Monday, January 11, 2010

Scrunchies and a meditation on crochet-based geometry

[Warning, this post contains mathematics. :D]

My sister is going to be graduating from high school in March, and will hopefully be going on to cooking school after that. Since both her school uniform and her love for cooking require her to keep her longish hair under control, I'm making her a series of gifts that will see much use in the days to come: scrunchies, and quite possibly a headband or two.

In particular, there are these: a set of six hyperbolic scrunchies - three in her favorite colors, three more in black. [I SAID there was math involved, didn't I?]
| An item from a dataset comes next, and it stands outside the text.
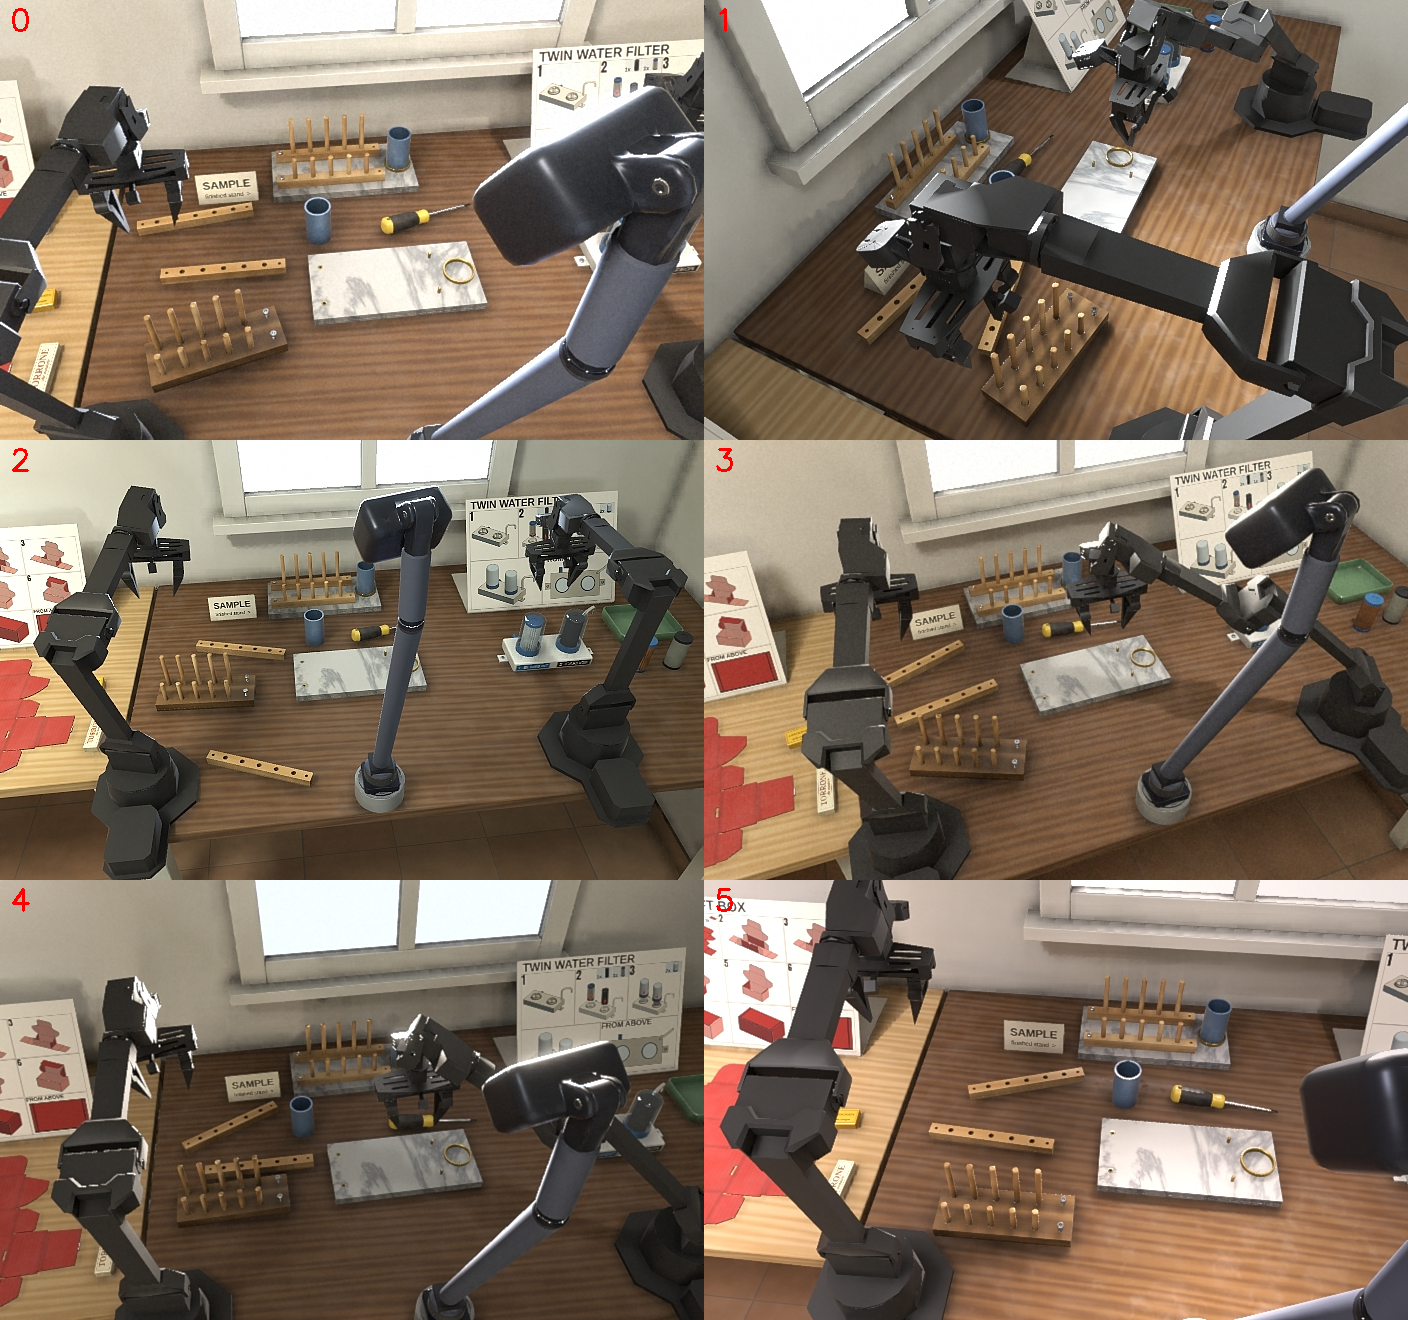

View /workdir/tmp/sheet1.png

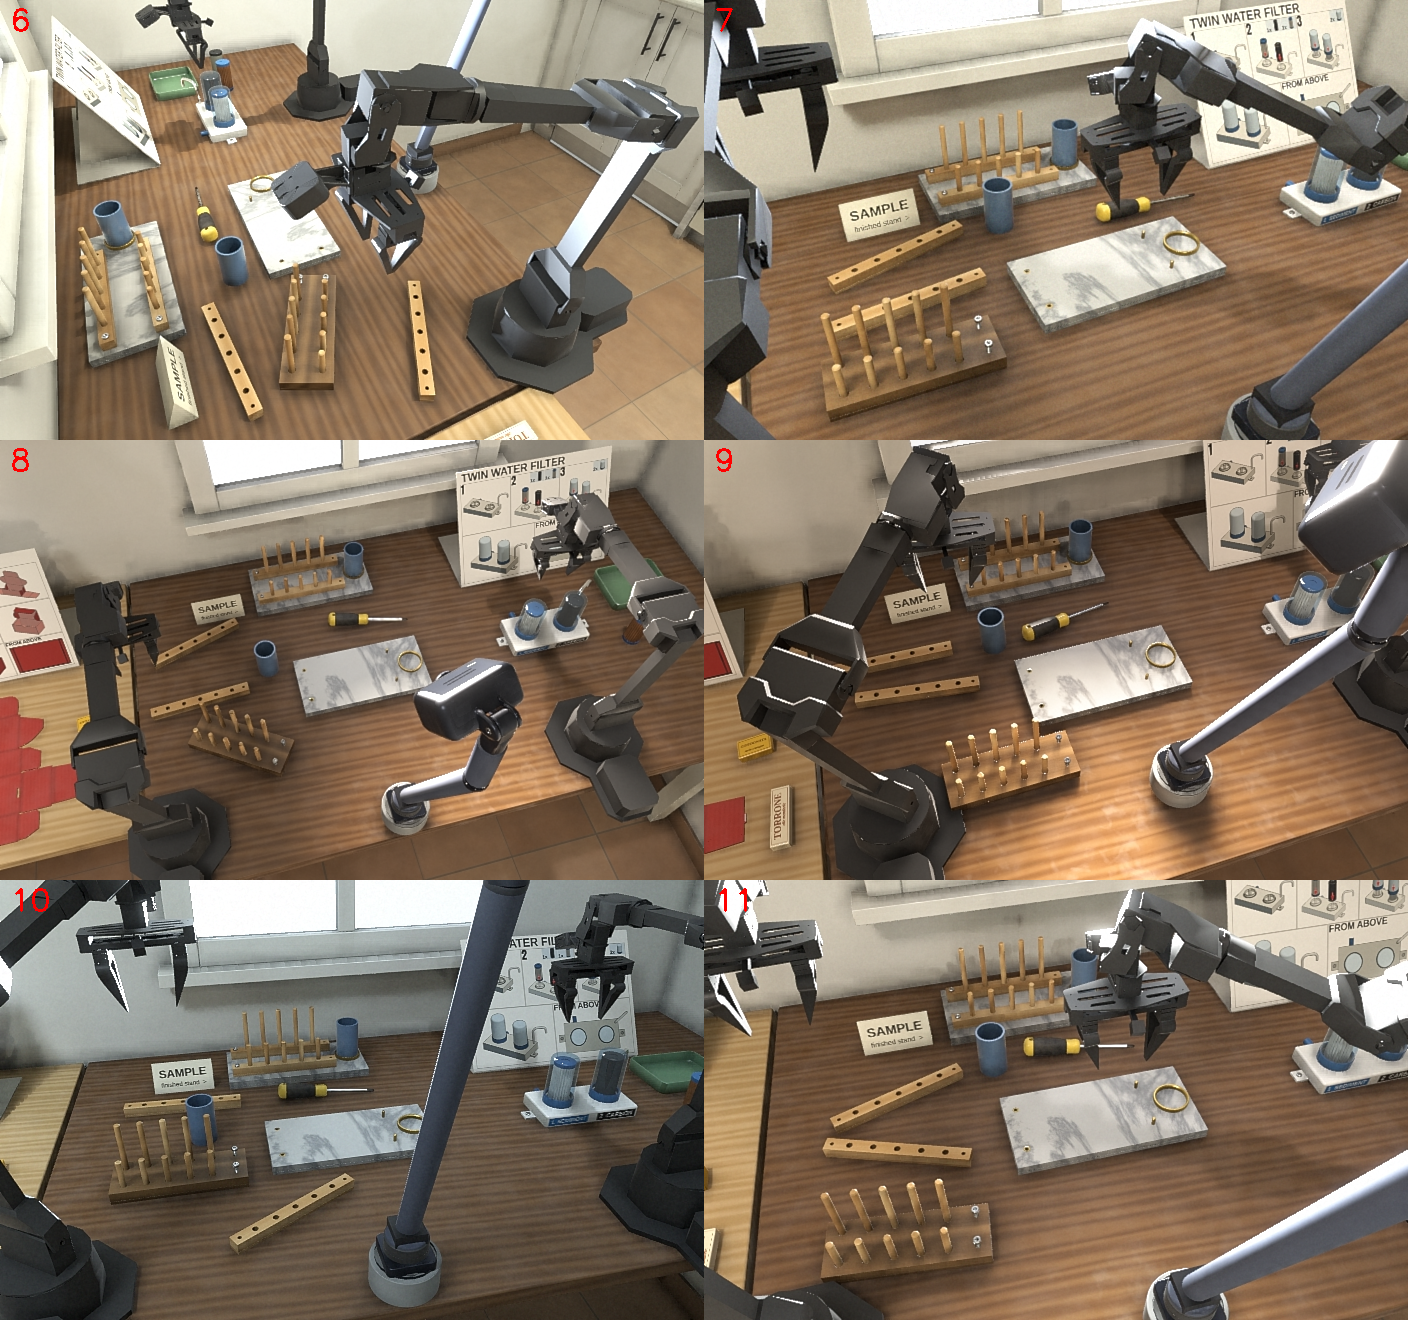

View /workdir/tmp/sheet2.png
These photos show two of the three colored scrunchies; I'm making the violet one later, and then the black ones. The pattern is based on Cayenne Boyer's Hyperbolic Scrunchie; I've modified the pattern by taking out the fourth and final round. [Pattern remains © Cayenne Boyer.]

The scrunchies take the form of a hyperbolic plane [see Wikipedia entry on hyperbolic geometry here]. For some reason, the craft of crochet has been used, in particular by the Institute for Figuring, as a way of visualizing this non-Euclidean form of geometry; they're the folks behind the Hyperbolic Crochet Coral Reef, based on the techniques of hyperbolic crochet created by the mathematician Daina Taimina.

In crochet terms, it actually comes down to a definite pattern of increases in a piece made in the round, causing the edges to ruffle up.

I don't claim to understand the math behind the scrunchies I'm making, but it makes for a fascinating crafting experience.

I hope my sister enjoys using these.